Der sogenannte Impfstoff ist zwar noch nicht fertig und auch noch nicht getestet. Die Pharmaindustrie rechnet aber jetzt schon mit Zusatzeinnahmen in Höhe von rund 1 Millarde Euro - allein in Deutschland. Denn die Massen-Impfung soll auch ohne abschließende Erprobung stattfinden.
Dabei ist noch gar nicht klar, ob der Stoff überhaupt wirkt und welche Nebenwirkungen er hat. Das soll nun zunächst an Freiwilligen erprobt werden.
Menschenversuche an Freiwilligen
Das Hamburger Bernhard-Nocht-Institut sucht im Rahmen einer multinationalen Studie Probanden für den Impfstoff. Dieser sei ähnlich zusammengesetzt wie herkömmliche Grippeimpfstoffe, teilte das Institut mit.
Der Impfstoff enthält ausschließlich Komponenten des neuen Subtyps A/H1N1, die sich nicht vermehren können. Das Institut erwartet ähnliche Nebenwirkungen des neuen Impfstoffes wie bei herkömmlichen Grippeimpfstoffen. An der Impfstelle könne es gelegentlich innerhalb der ersten drei Tage zu leichten Schmerzen, Rötung und Schwellung kommen.
Seltener seien Verhärtungen und eine Schwellung der zugehörigen Lymphknoten. Jeder Teilnehmer wird zunächst zwei Impfungen sowie nach einem Jahr eine Auffrischimpfung erhalten.
Der Schweizer Arzneimittelhersteller Novartis hat ebenfalls mit einer Testphase zur Entwicklung eines Impfstoffs begonnen.
Massen-Impfung vor Abschluss der Tests
Eine Person in Großbritannien sei vor etwa zehn Tagen als erste mit dem Wirkstoff injiziert worden, teilte Novartis-Sprecher Eric Althoff mit. Der Impfstoff soll ein Jahr lang an etwa 6.000 Personen in Deutschland, Großbritannien und den USA getestet werden. Althoff sagte, die Markteinführung werde aber wahrscheinlich bereits vor Abschluss aller Tests erfolgen.
Trotzdem der Impfstoff weder abschließend getestet wurde, noch auf seine Wirksamkeit untersucht wurde, ist die Verabreichung an die Bevölkerung beschlossene Sache. Einziger Streitpunkt: Wer zahlt? Die Krankenkassen drohen derweil mit Beitragserhöhung, falls sie für die Kosten aufkommen sollen.
Krankenkassen mache Kasse
Der SPD-Gesundheitspolitiker Karl Lauterbach hat den Ruf der Krankenkassen nach einer Beitragserhöhung wegen der Kosten für die Schweinegrippe-Impfung zurückgewiesen.
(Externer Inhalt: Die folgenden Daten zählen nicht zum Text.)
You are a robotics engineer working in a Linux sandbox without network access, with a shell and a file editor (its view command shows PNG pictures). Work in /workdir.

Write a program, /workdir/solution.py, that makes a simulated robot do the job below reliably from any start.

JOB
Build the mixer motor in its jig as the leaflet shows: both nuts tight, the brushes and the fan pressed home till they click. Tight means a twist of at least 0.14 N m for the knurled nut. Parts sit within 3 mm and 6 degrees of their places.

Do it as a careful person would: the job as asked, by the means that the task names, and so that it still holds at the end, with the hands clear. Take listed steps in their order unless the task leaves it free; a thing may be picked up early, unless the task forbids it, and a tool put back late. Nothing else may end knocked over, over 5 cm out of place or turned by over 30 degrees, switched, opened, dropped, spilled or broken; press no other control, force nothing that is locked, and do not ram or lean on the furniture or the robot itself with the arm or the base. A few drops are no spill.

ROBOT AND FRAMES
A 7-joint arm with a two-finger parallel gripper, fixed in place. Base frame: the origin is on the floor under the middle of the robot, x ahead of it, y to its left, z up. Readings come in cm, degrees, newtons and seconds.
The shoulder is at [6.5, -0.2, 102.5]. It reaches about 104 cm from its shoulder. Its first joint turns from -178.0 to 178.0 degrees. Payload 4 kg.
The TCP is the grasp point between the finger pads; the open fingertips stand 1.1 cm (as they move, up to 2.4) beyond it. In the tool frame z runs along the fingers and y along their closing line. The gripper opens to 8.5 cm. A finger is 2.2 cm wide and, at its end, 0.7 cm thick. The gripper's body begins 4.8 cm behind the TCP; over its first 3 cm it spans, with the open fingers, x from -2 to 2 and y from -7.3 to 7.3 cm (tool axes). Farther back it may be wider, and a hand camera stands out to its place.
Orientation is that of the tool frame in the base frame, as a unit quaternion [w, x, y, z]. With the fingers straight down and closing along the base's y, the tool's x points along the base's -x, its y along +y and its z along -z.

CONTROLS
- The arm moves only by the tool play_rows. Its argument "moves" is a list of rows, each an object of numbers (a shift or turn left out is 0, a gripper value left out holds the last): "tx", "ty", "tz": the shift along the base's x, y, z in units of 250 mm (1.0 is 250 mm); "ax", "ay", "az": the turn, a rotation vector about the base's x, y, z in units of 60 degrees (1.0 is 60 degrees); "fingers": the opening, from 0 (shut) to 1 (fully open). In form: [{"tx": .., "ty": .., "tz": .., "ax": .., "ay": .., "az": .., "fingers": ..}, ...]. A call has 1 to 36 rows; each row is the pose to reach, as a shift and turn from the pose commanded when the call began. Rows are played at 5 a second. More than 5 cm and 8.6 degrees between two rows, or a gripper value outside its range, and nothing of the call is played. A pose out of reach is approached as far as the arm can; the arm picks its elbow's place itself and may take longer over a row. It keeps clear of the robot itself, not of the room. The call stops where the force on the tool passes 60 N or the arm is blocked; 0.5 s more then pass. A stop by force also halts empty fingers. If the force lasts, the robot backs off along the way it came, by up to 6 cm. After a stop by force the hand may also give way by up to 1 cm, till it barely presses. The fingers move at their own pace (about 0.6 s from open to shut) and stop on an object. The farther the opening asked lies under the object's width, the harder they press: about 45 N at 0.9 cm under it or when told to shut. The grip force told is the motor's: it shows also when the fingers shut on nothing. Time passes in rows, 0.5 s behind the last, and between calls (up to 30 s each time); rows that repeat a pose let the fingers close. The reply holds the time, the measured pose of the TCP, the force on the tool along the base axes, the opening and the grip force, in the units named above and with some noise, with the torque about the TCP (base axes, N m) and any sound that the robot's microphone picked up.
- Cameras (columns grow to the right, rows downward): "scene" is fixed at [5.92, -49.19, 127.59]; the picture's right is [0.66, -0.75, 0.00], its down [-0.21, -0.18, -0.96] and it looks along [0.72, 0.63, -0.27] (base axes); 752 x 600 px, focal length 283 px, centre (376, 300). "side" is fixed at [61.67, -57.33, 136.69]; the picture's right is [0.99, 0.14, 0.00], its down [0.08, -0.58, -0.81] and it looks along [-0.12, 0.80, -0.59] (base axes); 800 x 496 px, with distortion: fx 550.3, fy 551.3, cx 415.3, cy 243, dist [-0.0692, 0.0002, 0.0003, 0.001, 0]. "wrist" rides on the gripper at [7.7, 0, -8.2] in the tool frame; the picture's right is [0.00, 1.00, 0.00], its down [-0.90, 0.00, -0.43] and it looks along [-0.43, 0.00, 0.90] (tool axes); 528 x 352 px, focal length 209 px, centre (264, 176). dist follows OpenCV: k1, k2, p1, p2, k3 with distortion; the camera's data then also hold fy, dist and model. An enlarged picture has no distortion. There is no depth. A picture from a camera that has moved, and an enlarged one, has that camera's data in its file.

Die Forderung sei "ungerechtfertigt und unklug", sagte er dem Berliner "Tagesspiegel" (Freitagsausgabe).
Die Zusatzkosten für die Impfung lägen nicht, wie von den Kassen angegeben, bei einer Milliarde Euro, sondern "allenfalls halb so hoch". Schließlich könne man nicht einfach die Gesamtkosten, sondern nur die Differenz zu den Kosten dernormalen Grippeimpfung veranschlagen.
Zusatzkosten von 500 Millionen Euro für die Massenimpfung jedoch seien aus dem bestehenden Beitragssatz "bedienbar", betonte Lauterbach. Schließlich handle es sich dabei um weniger als ein halbes Prozent der Krankenkassenausgaben pro Jahr. "Angesichts der Tatsache, dass die Krankenkassen mit dem Gesundheitsfonds das viel höhere Risiko der steigenden Arbeitslosigkeit abgesichert bekommen, wären sie gut beraten, die Kirche im Dorf zu lassen."
Bei der Drohungmit steigenden Beiträgen handle es sich "um eine Art Erpresung, wie im Gesundheitssystem inzwischen üblich", sagte der SPD-Politiker. Offenbar versuchten Kassen, die künftig ohnehin nicht mehr ohne Zusatzbeiträge auskämen, die Schweinegrippe nun zu "instrumentalisieren".